In Italia i gufi esistono, almeno come metafora efficace – per quanto volgare – dell’attitudine a prevedere disastri e tifare contro. Al classico esempio della nazionale, si può aggiungere quello di Expo sul cui fallimento si sono impegnate legioni di pronosticatori. Se la sfiducia ha motivazioni oggettive tratte dalla cronaca e dall’ISTAT, è anche un’attitudine antica. La letteratura italiana trabocca di invettive contro l’Italia, da Dante a Petrarca, da Foscolo a Leopardi. E la memoria dell’acquiescenza al fascismo e della Resistenza ci hanno forse fatto introiettare l’idea che il compito dei buoni cittadini e intellettuali sia essere contro comunque, perché schierarsi a favore potrebbe essere indizio di conformismo, servilismo o complicità con il potere. L’Italia è spaccata in due, da sempre: papa contro imperatore, guelfi e ghibellini, fiorentini e pisani, garibaldini e borbonici, interventisti e pacifisti, comunisti e democristiani, don Camillo e Peppone, Coppi e Bartali, indiani e cowboy, RAI e Mediaset. È una vocazione bipolare che ha duemila anni di storia. Più che altrove, l’identità civile e politica italiana si costruisce per contrapposizione.

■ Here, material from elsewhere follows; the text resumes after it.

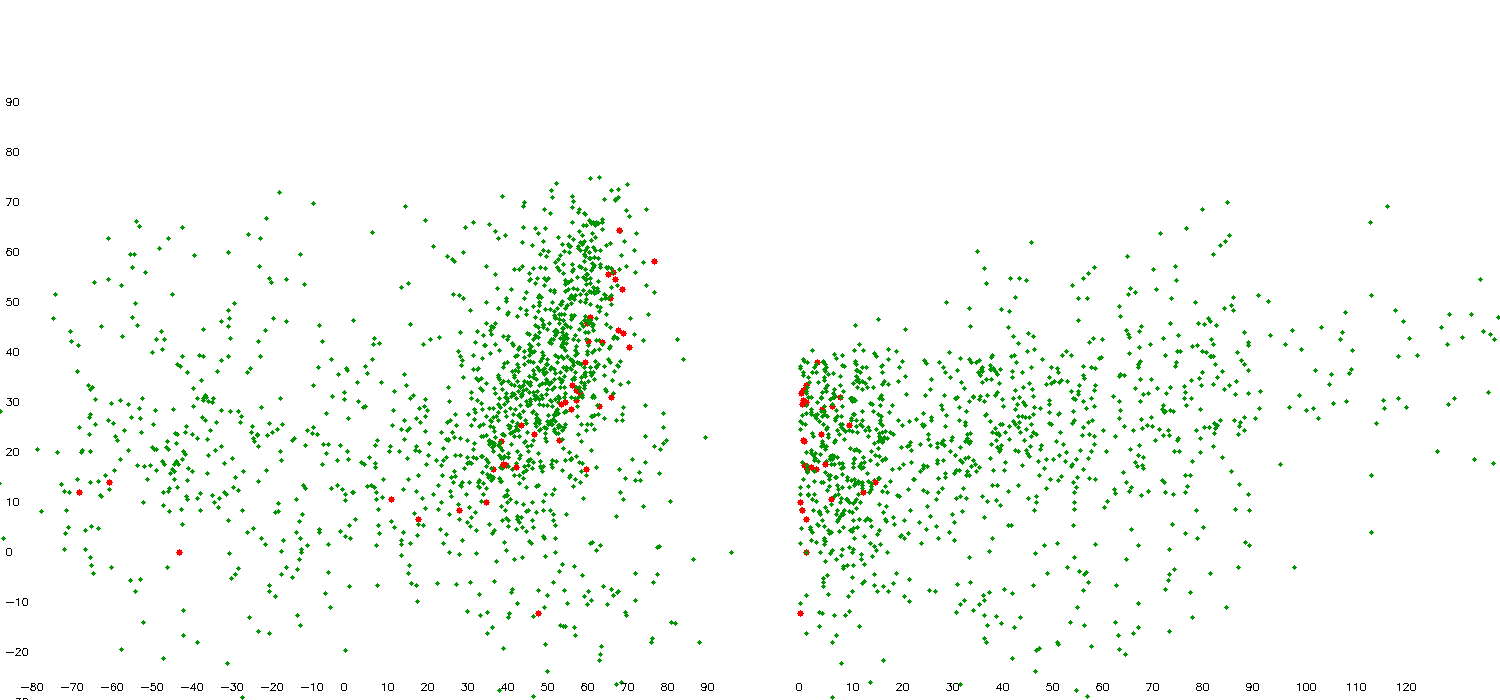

La Repubblica di Platone ci ha insegnato che in politica i nemici sono necessari, al punto che quando non esistono vanno creati. (E la Repubblica di Scalfari ha colto l’insegnamento alla lettera). I nemici rinsaldano il proprio fronte, creano solidarietà all’interno del gruppo, ma evocarli può essere rischioso, perché può unificare forze altrimenti disperse e diverse, dando forma a un fronte che altrimenti non sarebbe esistito. È il caso dei gufi di Renzi che a differenza dei capponi di Renzo non si beccano tra loro, ma si stanno alleando per beccarlo. Il gufo è l’unico rapace notturno che ha l’abitudine di appollaiarsi in gruppo, soprattutto d’inverno. Assomiglia, in questo, a quei pensionati che ogni mattina si radunano a scuotere la testa di fronte ai cantieri e a dire: “Non ce la farete mai”. Evocare i gufi, come in una seduta spiritica, è stato un grande errore politico che ha dato vita a un fronte composito e inconcepibile, che va da Camusso a Dagospia, da Fassina a Brunetta a Civati, Salvini, Landini, Passera e Grillo. L’accusa di gufaggio rinsalda potenti boiardi di stato, mediocri burocrati e impiegati di provincia, grandi quotidiani, piccole maestre, pensionati tristi e ragazzi in cappuccio nero. Anche perché niente è più irritante di uno che ti ripete che devi essere allegro. Renzi rischia di avere trasformato in gufo ogni altro animale: gattopardi, sciacalli, pecore, api, cicale e formiche, e perfino mio suocero.